Before the Great War it had been Paris which had seethed with sinful romance, illicit intrigue; if you wanted to spend a weekend with your young secretary, you asked Cook’s to book you a suite near the Place de l’Étoile. In those days Pigalle, the mean streets behind Les Halles, the notorious maisons de joi in the winding little rue de la Huchette, a block from Notre Dame, had been the most lurid attractions for those exploring what then passed for European decadence. No more: it now was Berlin. “Along the Kurfürstendamm,” wrote Stefan Zweig, “powdered and rouged young men sauntered, and in the dimly lit bars one might see men of the world of finance courting drunken sailors”; while at transvestite balls, “hundreds of men costumed as women and hundreds of women as men danced under the benevolent eye of the police.”27
Over two million young German women were destitute widows. The more desperate (and attractive) of them became prostitutes, seeking prey in the alleys near the Hauptbahnhof. Among them were muscular whores with whips and mothers in their early thirties, teamed with their teenaged daughters to offer Mutter-und-Tochter sex. Tourists were shocked by the more infamous night spots: the Kabarett Tingle-Tangle, the Apollo, the Monokel (“die Bar der Frau”—for lesbians), and the White Mouse, whose most sensational performer, and the role model for thousands of German girls in the Weimar years, was Anita Berber, who danced naked, mainlined cocaine and morphine, and made love to men and women sprawled atop bars, bathed in spotlights, while voyeurs stared and fondled one another. Anita was dead at twenty-nine. So, by then, was the Weimar Republic.

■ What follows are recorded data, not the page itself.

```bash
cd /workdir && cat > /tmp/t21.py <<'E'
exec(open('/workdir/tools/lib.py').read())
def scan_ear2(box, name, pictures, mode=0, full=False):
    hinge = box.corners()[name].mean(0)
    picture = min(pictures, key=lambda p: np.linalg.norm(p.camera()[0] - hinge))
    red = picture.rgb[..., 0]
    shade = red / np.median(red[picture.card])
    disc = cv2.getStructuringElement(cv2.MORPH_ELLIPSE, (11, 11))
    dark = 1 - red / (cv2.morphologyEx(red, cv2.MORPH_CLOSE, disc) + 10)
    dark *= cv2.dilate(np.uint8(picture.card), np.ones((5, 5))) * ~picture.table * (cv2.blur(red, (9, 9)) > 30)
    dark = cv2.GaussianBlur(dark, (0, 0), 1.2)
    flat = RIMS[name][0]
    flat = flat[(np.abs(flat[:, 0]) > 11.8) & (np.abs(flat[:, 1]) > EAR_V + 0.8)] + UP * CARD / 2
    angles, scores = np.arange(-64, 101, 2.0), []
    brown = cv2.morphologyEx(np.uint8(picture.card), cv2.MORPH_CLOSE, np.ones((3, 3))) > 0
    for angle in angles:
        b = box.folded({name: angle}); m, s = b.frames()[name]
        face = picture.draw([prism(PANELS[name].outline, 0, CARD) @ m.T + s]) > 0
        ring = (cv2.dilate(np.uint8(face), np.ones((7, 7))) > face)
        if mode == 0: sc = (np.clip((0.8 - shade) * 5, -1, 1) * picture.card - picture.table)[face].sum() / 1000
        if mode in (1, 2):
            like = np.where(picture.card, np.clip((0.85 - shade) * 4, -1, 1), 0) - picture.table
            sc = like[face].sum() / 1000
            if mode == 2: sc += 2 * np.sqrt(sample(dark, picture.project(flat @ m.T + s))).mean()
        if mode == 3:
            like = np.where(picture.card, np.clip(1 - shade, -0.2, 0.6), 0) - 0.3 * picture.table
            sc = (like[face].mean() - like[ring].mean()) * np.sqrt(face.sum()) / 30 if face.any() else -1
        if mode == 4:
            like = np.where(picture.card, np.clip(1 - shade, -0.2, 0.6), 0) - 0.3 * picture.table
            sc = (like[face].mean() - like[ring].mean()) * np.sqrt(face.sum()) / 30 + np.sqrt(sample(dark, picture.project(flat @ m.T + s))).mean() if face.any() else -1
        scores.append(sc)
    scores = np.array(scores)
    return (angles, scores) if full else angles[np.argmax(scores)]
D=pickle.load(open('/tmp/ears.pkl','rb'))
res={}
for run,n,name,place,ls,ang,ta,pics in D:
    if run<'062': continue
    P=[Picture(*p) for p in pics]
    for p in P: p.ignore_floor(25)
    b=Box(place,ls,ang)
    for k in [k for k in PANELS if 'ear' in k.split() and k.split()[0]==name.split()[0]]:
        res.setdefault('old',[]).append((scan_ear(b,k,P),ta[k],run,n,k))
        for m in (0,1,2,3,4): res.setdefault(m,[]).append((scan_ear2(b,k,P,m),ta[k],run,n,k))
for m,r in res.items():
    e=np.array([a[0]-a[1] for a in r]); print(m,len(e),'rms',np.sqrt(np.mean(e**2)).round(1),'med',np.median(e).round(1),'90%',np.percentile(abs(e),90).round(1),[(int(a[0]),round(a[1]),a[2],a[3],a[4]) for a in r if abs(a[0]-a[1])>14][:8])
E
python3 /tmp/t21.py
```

It was in these years that Europeans began importing not only movies but also the most trivial and seamiest exports of American mass culture. Everyone knew about Prohibition gangsters, and how they led to political corruption. That made them attractive, even fascinating. Viennese, Romans, Berliners, and Parisians formed cults around les bandits américains, as they were called in France, and, in one Lutzow-Platz graffito, “die Häuptlinger der Chicagoer und New-Yorker Unterwelt—Al Capone, Jack Diamond, und Lucky Luciano.” So sedulously had they been aped in Italy that twenty-two-year-old Alberto Moravia devoted his first novel, Gli indifferenti (The Time of Indifference), to a devastating parable of depravity in Rome. New Orleans’ Mardi Gras was the model for Germany’s new Faschingszeit; the Tiller Girls at Berlin’s Scala Theater were a frank imitation of the Ziegfeld chorus line; a clever wisecracker was a Schnauze (big mouth). Night clubs featured bands mimicking—and sometimes unintentionally parodying—American jazz combos. Week after week an advertisement ran in Munich’s Süddeutsche Monatshefte crying: “So dürfen Sie nicht Charleston tanzen!”28
It had become fashionable to blame the global Depression on the collapse of the New York Stock Exchange three years earlier. Certainly the Crash was an important link in the chain; but the causes, the implications, and the sequence of events were international and too complex to be within the range of understanding then. The Great War had impoverished victors and vanquished alike. The Allies, however, believed they could recover their losses by making the losers pay. It was one of history’s more tragic errors.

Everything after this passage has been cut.